Freire always argued that in the teacher-pupil relation, “No one teaches another, nor is anyone self-taught. People teach each other, mediated by the world.” Dialogical pedagogy, the term Freire preferred, meant taking as a starting point a radical equality between individuals and social groups.
This was not just an ethical or political stance for Freire, but a way to revolutionize our approach of what it meant to know the world. Following in the anti-hierarchical spirit of 1968 and the Chinese Cultural Revolution, Freire wanted to break down the barriers between high and popular culture, academic and popular knowledge, which he saw as expressions of inequality in education and knowledge. And, as Freire always liked to remind, he was not interested in just elevating popular culture and knowledge to a respectable position; he wanted to break down the oppressive system responsible for making those distinctions in the first place. Or, as he put it: “When education is not liberatory, the dream of the oppressed is to be the oppressor.”
It was not Freire who politicized the issue of education in Brazil.

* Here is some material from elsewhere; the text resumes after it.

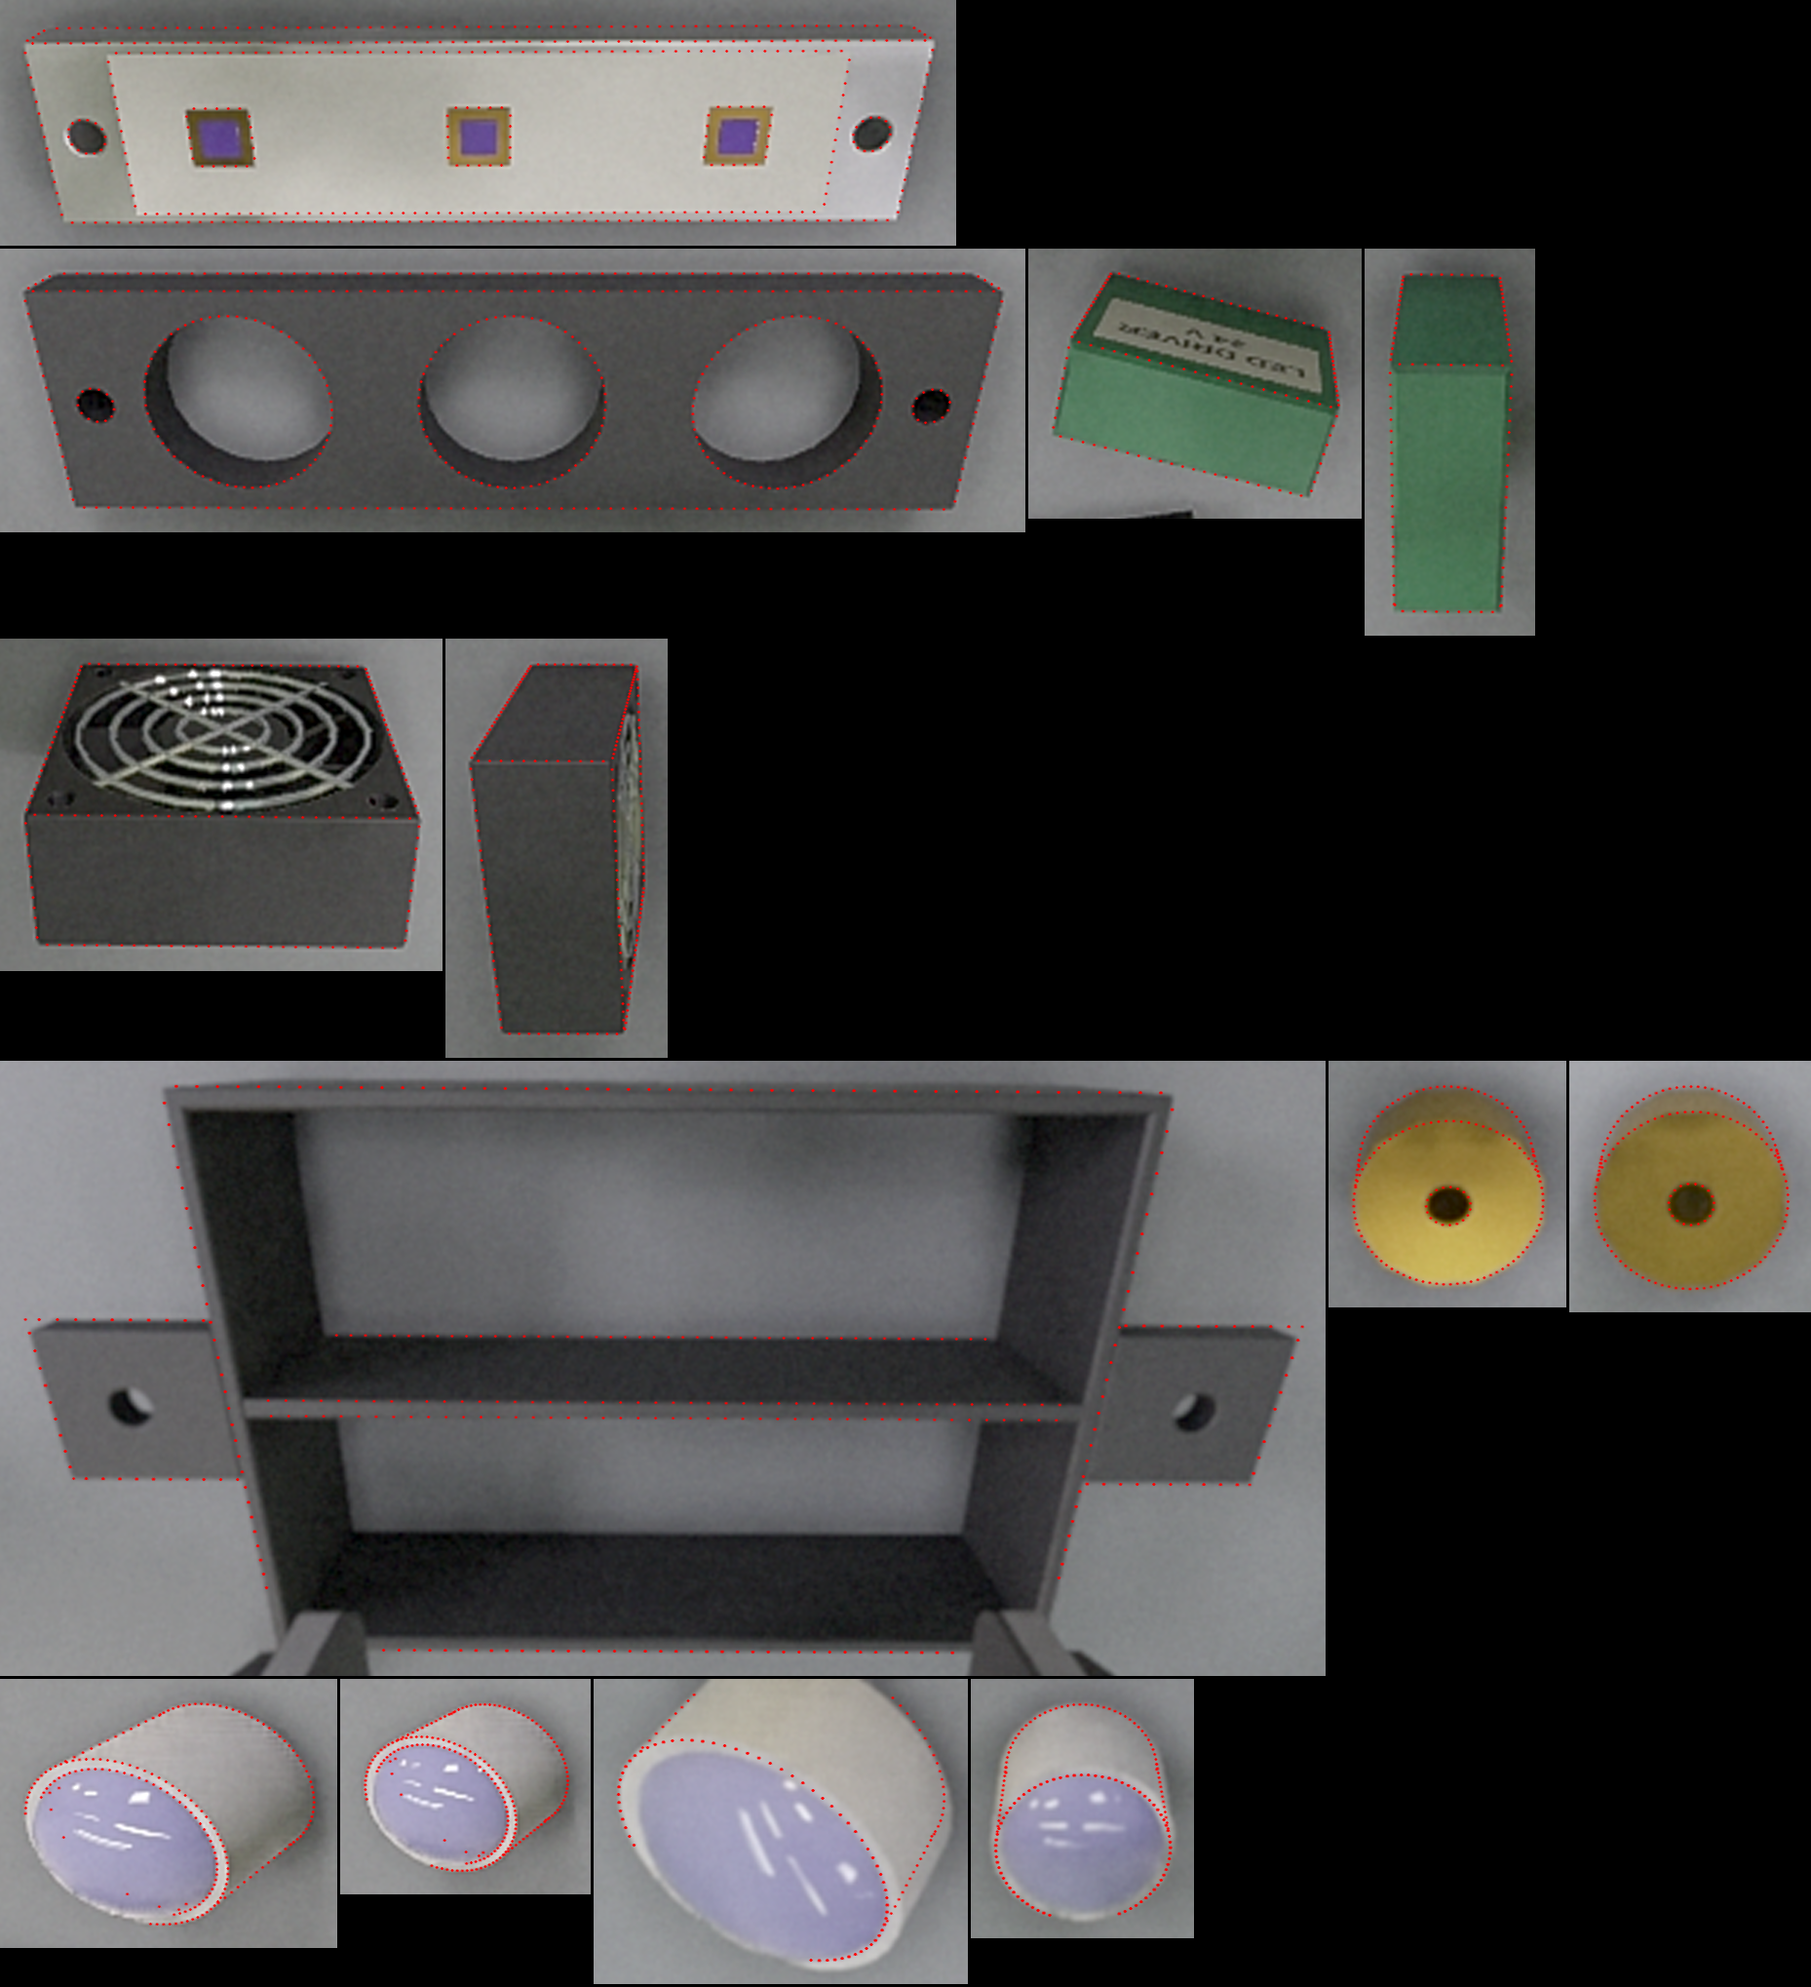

Education was political from the outset: formal education was one of the foremost tools for social exclusion and political disenfranchisement, and, most egregiously of all, it was presented in the guise of democratic reform. By articulating his own political vision of education, Freire was in one sense simply giving the lie to Brazil’s supposedly democratic system and announcing the need to rethink public instruction so that schools could be an institution of the masses, not simply another elite tool for managing them.
A Federal Court in Rio de Janeiro recently issued a ruling against Bolsonaro, stating that the government cannot make defamatory remarks against Freire (and there have been legions of such remarks). This is an encouraging sign, especially since the varying fortunes of Freire’s name — vilified or championed — is a good thermometer of where politics are in Brazil. Along with other radical intellectuals in Brazil, like Anísio Teixeira, Florestan Fernandes and Darcy Ribeiro, Freire’s name is still associated with the idea that, despite all odds, democracy can be revived and society transformed. And so long as Brazilians continue to struggle for a more egalitarian society, any mention of Freire will continue to send the right wing into fits of panic.